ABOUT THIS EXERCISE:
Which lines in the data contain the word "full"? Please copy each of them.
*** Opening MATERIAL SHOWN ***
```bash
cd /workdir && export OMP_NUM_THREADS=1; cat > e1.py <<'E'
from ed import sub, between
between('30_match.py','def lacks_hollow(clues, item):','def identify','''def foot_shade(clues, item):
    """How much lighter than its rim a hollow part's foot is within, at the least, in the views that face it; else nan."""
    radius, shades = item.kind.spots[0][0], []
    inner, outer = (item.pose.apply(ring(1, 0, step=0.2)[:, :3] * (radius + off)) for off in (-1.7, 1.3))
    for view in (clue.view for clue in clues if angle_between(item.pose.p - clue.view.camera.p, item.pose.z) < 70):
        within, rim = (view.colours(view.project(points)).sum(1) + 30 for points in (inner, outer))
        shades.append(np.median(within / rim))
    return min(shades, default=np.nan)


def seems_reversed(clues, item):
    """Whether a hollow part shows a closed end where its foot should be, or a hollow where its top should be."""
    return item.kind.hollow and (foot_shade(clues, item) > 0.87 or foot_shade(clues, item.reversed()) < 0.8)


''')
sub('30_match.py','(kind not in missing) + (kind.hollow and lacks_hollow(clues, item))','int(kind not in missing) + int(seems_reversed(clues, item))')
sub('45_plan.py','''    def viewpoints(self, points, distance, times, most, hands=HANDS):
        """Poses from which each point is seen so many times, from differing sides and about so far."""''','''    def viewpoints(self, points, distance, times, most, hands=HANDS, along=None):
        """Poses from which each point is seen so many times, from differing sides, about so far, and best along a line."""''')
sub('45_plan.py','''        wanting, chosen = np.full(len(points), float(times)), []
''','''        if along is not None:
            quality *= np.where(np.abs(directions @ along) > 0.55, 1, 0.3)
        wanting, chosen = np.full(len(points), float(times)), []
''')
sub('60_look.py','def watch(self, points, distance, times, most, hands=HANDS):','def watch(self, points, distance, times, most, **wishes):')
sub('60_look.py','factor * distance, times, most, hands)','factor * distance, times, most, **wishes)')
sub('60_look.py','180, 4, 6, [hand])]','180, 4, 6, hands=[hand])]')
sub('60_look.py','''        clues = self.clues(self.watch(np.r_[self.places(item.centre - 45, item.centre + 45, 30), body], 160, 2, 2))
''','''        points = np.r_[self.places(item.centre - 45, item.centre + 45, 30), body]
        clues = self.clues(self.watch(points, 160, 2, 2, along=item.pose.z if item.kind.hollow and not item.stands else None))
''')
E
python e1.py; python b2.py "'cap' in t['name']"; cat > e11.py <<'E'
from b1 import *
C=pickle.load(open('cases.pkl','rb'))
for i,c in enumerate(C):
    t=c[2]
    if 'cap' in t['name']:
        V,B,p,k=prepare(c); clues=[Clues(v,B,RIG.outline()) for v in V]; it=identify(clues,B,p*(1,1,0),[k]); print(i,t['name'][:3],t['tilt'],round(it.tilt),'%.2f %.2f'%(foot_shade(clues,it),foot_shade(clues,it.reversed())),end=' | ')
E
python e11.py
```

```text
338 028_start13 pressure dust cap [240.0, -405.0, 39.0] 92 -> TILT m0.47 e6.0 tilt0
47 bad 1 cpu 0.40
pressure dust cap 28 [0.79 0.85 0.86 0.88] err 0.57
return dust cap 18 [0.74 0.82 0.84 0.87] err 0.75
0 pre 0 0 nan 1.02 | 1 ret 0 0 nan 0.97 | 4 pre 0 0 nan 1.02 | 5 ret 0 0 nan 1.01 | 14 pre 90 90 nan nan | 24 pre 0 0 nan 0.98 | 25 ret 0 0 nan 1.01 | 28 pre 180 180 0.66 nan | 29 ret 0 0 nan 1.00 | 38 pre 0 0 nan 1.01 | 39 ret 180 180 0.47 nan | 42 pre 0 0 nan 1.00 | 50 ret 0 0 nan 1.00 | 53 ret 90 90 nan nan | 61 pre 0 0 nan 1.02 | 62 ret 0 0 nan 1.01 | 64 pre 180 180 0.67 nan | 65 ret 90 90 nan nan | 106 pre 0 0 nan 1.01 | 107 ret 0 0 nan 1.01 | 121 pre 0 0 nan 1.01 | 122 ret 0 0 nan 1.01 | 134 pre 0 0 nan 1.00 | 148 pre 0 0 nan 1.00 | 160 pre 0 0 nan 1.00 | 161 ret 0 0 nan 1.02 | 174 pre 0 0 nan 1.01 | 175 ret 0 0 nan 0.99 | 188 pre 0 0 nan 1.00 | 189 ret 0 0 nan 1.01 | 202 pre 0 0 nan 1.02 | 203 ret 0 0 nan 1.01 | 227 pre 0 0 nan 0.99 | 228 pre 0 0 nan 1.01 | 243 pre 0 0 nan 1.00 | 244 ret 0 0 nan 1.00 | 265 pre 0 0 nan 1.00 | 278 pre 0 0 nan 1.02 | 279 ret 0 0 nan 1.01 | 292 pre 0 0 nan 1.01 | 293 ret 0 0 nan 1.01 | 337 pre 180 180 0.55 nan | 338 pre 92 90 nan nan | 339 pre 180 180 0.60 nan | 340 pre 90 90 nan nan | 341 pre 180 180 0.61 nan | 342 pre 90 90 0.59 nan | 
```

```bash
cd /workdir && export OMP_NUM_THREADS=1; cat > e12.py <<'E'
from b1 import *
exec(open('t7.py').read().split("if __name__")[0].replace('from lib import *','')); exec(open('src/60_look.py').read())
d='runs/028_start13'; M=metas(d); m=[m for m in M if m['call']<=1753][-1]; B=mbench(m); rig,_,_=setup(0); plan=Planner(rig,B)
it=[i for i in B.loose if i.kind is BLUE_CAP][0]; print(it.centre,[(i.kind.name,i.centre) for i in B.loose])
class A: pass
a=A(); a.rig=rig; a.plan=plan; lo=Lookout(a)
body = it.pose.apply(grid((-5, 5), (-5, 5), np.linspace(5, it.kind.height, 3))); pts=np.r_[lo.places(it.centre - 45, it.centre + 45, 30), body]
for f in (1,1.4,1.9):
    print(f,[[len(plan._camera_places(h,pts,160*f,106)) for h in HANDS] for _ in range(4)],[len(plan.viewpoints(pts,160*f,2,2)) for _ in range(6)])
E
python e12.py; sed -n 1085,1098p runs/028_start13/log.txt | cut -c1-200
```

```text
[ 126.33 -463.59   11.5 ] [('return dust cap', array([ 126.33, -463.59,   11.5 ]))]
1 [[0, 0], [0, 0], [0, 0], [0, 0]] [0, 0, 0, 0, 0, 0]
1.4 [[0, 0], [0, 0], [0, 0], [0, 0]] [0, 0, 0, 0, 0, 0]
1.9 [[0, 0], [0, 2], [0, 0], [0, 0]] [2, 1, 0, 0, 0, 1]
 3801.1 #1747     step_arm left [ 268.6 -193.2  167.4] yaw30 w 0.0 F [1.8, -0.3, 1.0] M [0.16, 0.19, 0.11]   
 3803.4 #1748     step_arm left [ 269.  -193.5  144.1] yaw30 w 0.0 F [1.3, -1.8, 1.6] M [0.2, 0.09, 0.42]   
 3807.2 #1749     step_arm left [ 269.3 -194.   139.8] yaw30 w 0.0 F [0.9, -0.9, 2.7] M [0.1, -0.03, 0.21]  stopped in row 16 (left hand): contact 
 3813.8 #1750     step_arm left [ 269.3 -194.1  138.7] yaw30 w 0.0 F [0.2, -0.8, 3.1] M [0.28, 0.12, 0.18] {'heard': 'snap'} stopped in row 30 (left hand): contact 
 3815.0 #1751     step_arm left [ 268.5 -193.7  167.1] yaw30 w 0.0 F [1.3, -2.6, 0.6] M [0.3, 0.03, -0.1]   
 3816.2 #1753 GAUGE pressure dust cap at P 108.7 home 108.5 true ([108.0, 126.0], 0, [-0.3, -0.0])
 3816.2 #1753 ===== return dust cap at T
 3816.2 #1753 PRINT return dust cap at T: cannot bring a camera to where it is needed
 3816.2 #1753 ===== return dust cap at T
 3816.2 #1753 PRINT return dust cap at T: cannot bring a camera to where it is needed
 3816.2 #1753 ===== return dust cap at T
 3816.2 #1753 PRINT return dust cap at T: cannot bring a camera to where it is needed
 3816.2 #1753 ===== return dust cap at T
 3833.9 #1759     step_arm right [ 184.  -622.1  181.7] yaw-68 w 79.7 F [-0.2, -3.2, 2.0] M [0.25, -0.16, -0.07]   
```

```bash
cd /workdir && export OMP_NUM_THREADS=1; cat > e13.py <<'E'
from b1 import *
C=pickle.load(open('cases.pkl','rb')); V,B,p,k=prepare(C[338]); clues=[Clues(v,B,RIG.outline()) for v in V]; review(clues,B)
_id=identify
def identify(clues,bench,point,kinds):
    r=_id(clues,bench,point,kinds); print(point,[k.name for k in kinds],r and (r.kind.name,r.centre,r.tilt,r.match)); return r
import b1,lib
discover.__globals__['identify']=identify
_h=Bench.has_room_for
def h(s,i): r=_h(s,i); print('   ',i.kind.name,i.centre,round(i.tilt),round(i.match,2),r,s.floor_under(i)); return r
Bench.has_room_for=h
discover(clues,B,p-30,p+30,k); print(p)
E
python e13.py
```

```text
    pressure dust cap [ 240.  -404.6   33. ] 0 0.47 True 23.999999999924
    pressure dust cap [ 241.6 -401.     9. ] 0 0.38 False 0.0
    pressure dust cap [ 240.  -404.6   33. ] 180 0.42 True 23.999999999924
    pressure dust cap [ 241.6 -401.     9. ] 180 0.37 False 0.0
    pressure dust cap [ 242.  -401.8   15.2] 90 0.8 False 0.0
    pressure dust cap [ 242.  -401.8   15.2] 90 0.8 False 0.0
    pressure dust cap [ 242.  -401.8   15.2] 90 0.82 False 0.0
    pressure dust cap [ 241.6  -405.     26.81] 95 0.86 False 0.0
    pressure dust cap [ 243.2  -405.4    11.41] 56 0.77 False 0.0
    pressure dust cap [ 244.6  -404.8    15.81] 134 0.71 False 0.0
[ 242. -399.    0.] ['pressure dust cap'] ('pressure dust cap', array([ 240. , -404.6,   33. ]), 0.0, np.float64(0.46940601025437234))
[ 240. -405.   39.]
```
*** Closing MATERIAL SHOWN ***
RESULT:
sub('45_plan.py','''        wanting, chosen = np.full(len(points), float(times)), []
        wanting, chosen = np.full(len(points), float(times)), []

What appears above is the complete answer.